Credit: Courtney Hayles @ ReeceWilliams.com

Williams grew up in Moss Side, a place he describes as a cultural melting pot, with a large Somali, Caribbean and Irish community. “It’s a place you wouldn’t particularly want to live because it was quite deprived. But equally, it developed a real sense of spirit and a real element of everything we need is here.”

I asked Reece about the intersection of his Black and working-class identities, and how this has influenced his work. He says, “The majority of my work is either personal, lived experience or collective experience while driving on peers and driving on the community’s experiences.” 

The show also wrestles with being British and ideas surrounding British identity. “Because of the hostile environment that I’ve lived through, I struggle with how proud I am to say that I’m actually British. I feel like I do belong here in the sense that I’m a part of a community, a community that my grandparents and my parents built. And equally, I’m British, because my passport says so.”

Williams’ grandparents were invited to the UK from Jamaica in 1961, to help rebuild the country after the Second World War. An important part of his work is affirming the authenticity of stories from the diaspora as British stories.

Williams’ literary journey has been transformative. He reflects back by saying, “It’s been a beautiful journey.
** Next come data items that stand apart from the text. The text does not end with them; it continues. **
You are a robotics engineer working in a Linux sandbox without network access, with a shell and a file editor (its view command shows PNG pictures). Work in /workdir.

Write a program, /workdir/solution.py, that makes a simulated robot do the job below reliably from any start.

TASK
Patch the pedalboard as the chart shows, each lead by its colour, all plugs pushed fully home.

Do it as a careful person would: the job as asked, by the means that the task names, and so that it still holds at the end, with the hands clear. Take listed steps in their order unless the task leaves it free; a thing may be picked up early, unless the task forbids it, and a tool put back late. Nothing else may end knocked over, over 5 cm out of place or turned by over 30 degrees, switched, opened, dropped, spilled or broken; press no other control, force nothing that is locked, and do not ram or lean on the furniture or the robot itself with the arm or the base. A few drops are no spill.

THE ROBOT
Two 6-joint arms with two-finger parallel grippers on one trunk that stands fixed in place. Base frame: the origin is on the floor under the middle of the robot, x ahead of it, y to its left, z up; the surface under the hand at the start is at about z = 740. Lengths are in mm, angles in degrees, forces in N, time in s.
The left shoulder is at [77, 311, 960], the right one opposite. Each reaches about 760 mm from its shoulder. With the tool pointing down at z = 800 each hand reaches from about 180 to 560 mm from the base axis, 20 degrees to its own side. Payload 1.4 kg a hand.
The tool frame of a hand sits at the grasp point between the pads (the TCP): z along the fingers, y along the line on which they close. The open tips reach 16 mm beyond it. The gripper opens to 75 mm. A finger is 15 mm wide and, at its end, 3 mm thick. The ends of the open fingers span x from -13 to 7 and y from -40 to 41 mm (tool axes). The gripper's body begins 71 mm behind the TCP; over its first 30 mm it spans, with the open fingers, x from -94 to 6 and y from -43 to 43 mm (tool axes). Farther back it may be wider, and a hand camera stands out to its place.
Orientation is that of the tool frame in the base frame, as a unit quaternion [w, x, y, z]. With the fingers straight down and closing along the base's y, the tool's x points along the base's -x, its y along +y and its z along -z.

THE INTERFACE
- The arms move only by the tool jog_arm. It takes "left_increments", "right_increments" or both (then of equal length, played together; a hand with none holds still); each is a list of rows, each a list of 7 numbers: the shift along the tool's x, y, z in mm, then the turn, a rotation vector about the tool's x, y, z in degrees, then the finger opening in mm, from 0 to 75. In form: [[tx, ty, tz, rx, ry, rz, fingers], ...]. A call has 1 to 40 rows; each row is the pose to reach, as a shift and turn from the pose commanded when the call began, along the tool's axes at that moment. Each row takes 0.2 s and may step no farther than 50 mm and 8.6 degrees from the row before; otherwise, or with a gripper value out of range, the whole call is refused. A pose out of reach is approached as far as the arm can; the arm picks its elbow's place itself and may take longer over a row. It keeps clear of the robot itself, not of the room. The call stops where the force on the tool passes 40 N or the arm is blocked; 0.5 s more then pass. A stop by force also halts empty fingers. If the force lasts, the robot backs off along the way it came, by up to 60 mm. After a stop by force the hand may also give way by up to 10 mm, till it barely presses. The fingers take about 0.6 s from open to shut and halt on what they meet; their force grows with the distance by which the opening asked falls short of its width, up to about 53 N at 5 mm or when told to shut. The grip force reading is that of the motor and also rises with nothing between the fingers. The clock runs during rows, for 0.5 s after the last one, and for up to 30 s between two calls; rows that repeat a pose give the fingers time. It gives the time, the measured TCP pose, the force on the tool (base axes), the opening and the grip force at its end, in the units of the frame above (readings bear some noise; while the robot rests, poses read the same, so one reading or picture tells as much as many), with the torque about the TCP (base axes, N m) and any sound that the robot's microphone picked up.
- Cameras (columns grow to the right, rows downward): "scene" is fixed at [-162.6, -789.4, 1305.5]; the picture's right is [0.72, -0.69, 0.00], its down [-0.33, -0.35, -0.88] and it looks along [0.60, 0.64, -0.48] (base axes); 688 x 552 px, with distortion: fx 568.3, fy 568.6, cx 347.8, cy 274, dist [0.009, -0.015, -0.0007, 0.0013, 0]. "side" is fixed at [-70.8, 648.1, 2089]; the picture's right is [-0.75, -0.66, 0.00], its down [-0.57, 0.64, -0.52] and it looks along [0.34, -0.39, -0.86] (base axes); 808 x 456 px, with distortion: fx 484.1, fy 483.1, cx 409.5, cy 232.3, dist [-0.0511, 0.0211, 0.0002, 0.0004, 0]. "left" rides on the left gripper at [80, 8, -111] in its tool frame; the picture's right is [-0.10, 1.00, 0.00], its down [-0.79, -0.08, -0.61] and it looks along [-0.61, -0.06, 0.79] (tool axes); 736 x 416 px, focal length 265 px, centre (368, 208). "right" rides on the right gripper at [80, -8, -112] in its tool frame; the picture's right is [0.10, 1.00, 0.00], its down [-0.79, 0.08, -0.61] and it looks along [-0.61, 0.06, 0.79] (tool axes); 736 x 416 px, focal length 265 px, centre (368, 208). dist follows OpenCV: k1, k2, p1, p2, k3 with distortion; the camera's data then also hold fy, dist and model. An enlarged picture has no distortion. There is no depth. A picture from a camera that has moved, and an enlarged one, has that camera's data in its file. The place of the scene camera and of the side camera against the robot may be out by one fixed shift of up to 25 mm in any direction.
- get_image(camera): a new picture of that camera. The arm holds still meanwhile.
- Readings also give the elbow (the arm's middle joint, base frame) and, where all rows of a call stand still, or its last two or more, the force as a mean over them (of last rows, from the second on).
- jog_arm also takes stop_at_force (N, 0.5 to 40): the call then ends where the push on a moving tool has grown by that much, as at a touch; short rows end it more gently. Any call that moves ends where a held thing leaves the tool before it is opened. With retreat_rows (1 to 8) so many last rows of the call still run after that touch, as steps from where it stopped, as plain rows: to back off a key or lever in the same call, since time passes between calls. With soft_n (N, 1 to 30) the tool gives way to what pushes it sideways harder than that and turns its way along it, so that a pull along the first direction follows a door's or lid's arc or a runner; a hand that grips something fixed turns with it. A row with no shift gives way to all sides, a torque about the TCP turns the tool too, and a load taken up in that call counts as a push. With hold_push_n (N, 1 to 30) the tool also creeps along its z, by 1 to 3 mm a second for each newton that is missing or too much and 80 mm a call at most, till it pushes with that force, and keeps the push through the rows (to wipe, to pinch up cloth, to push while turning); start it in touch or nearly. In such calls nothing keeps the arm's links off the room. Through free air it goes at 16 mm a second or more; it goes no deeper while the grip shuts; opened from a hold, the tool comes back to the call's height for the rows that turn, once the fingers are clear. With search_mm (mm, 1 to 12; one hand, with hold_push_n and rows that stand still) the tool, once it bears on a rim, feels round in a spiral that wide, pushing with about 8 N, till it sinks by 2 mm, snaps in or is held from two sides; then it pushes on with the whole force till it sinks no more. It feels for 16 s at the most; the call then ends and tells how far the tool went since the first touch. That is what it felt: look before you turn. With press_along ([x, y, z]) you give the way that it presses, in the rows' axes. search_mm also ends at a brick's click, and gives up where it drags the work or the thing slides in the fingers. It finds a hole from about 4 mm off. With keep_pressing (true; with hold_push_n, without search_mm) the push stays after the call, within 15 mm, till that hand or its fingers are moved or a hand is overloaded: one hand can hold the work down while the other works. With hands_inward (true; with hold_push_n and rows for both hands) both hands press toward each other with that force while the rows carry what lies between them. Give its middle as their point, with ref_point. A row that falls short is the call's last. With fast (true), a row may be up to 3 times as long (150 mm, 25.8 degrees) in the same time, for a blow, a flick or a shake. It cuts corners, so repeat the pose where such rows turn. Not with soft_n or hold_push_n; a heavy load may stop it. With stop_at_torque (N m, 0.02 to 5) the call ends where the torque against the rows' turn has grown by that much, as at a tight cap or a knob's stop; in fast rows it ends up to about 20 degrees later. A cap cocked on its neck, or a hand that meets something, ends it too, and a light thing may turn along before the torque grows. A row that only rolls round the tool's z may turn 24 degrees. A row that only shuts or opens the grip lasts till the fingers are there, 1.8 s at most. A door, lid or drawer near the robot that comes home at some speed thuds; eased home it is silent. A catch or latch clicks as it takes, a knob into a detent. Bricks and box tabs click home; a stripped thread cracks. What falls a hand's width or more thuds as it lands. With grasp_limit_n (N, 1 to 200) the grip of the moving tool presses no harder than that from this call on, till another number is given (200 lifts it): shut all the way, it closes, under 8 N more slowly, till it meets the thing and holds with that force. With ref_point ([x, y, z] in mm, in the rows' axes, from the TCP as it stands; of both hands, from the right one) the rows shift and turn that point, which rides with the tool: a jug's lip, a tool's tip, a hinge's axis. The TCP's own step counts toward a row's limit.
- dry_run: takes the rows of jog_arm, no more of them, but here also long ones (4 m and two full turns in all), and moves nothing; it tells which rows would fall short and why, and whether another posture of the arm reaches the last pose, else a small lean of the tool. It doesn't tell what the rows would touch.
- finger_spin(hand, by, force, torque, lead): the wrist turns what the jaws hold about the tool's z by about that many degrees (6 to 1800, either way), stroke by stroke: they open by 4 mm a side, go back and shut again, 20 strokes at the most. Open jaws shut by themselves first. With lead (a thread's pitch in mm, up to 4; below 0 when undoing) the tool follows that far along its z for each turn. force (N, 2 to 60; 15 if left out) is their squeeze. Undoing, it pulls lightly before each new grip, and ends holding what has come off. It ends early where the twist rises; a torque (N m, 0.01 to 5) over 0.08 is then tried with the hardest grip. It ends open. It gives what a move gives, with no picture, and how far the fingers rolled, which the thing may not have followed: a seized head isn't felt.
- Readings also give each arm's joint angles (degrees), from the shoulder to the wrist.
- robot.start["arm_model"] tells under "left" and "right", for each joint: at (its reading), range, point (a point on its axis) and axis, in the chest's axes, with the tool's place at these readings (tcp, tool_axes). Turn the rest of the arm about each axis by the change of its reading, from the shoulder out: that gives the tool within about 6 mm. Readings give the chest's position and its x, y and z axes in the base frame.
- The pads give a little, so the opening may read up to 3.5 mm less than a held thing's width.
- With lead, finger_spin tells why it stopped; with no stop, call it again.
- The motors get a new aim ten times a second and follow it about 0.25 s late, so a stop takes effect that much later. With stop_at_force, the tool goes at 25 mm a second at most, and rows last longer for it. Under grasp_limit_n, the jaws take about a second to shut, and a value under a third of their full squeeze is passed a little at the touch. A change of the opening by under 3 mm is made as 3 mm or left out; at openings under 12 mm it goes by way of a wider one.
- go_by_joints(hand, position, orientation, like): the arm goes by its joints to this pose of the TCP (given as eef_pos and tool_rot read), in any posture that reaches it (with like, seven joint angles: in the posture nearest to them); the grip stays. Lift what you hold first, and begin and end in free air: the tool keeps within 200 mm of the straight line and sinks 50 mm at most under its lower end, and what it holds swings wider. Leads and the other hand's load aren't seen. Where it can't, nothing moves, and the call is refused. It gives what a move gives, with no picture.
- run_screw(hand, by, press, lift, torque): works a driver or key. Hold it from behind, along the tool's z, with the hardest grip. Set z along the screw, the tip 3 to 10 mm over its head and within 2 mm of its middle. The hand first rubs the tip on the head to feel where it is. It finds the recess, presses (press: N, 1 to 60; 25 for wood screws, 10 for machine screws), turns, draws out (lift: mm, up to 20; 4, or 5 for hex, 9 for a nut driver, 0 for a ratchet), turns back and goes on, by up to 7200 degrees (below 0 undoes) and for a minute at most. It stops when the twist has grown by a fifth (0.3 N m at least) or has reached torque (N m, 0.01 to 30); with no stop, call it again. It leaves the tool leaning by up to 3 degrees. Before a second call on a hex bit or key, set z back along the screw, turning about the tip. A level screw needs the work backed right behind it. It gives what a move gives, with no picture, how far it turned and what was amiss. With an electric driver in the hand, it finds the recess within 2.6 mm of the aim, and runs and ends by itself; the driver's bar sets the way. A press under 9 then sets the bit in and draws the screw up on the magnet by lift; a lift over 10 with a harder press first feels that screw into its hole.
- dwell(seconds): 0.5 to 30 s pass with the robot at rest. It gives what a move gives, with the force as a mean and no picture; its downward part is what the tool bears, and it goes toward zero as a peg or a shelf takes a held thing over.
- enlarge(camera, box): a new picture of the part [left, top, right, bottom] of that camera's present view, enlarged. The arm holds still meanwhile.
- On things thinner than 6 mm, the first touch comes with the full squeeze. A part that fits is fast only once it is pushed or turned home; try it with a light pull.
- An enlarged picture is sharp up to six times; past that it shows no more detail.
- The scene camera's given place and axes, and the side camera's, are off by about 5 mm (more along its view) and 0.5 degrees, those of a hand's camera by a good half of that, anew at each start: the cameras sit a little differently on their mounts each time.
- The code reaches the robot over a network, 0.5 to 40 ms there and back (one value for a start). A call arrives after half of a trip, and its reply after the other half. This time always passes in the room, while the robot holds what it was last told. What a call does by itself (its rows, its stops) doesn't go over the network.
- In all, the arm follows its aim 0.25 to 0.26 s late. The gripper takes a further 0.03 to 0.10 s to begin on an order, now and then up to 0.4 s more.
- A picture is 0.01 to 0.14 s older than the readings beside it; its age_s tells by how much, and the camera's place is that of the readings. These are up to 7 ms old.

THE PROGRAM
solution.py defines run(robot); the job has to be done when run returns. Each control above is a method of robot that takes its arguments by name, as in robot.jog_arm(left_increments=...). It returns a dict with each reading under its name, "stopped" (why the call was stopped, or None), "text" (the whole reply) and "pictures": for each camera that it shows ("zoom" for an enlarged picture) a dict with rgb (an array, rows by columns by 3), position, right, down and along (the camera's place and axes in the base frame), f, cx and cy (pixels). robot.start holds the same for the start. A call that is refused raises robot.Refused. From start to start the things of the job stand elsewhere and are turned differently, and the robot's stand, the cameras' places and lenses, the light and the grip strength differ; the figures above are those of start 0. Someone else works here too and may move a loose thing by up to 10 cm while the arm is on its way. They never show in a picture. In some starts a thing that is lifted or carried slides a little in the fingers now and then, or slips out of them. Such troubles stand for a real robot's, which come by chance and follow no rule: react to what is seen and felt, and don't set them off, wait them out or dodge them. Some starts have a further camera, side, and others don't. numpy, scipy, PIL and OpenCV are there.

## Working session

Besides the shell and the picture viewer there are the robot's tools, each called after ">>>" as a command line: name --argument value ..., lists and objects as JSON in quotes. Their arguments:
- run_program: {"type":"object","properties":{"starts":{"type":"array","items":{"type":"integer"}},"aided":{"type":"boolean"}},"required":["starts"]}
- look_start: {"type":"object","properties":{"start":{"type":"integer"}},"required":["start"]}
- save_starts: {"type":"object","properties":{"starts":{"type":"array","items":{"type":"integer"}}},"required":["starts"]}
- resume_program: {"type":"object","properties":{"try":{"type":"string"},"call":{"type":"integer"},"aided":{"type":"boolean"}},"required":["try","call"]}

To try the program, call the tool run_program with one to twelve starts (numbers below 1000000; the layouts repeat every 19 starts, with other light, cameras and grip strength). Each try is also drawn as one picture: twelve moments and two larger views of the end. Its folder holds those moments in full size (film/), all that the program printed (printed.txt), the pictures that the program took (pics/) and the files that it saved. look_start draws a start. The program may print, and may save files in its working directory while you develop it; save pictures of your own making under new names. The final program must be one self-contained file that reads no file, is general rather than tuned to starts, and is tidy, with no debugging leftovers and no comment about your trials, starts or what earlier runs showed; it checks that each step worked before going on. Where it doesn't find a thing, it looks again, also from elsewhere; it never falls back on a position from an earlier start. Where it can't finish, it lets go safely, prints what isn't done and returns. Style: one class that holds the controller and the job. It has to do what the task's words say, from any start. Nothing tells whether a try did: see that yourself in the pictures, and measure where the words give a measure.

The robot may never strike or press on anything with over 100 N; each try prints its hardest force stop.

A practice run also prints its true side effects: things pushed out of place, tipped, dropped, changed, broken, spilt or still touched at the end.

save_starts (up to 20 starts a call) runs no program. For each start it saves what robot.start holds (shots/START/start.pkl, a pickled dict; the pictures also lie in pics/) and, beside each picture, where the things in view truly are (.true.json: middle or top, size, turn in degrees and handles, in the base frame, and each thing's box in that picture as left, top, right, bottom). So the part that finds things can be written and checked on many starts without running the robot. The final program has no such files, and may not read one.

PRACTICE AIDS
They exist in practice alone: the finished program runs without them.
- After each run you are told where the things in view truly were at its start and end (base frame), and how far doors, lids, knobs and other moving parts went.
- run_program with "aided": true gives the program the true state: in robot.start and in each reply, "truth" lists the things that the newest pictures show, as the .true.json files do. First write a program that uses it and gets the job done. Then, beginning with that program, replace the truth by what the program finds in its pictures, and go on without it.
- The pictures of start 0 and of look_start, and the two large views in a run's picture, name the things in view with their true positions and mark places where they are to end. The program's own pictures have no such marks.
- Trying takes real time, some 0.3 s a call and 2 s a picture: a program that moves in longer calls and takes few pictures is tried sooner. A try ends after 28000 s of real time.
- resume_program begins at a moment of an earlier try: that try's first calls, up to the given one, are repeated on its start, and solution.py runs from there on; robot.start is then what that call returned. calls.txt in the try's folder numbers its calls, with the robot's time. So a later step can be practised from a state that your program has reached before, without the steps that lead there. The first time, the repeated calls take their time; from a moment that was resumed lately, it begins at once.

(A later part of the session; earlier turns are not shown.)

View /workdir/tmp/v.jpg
I wouldn’t be the person that I am today if I didn’t pick up a pen and write.”

In a career full of highlights, including the opportunity to perform in Australia, he has found working with and inspiring the next generation of writers to be the most rewarding part. “I think how I measure myself in ten years is not how many collections are published, or how many awards were won, but how many vibrant young, talented minds I have had a positive impact on.”